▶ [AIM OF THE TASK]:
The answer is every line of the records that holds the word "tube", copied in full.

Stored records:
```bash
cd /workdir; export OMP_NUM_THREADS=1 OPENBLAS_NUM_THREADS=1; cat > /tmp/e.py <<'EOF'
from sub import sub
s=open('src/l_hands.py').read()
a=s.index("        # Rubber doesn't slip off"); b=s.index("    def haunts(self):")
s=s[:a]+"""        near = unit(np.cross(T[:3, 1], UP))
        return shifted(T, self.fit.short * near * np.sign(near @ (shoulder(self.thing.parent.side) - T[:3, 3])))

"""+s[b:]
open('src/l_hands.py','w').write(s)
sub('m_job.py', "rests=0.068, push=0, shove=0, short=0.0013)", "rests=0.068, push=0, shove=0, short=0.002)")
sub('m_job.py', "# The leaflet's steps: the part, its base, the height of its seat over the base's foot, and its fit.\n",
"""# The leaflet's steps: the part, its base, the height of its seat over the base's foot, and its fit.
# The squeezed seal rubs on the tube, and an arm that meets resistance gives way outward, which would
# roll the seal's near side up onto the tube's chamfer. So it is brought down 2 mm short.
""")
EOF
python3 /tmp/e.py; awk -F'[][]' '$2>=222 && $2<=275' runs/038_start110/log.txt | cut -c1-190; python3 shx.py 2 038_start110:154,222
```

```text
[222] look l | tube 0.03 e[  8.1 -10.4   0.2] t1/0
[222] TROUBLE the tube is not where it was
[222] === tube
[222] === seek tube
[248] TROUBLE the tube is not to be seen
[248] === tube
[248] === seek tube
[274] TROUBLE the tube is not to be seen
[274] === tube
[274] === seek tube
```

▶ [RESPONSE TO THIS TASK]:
# The squeezed seal rubs on the tube, and an arm that meets resistance gives way outward, which would
# roll the seal's near side up onto the tube's chamfer. So it is brought down 2 mm short.
[222] look l | tube 0.03 e[  8.1 -10.4   0.2] t1/0
[222] TROUBLE the tube is not where it was
[222] === tube
[222] === seek tube
[248] TROUBLE the tube is not to be seen
[248] === tube
[248] === seek tube
[274] TROUBLE the tube is not to be seen
[274] === tube
[274] === seek tube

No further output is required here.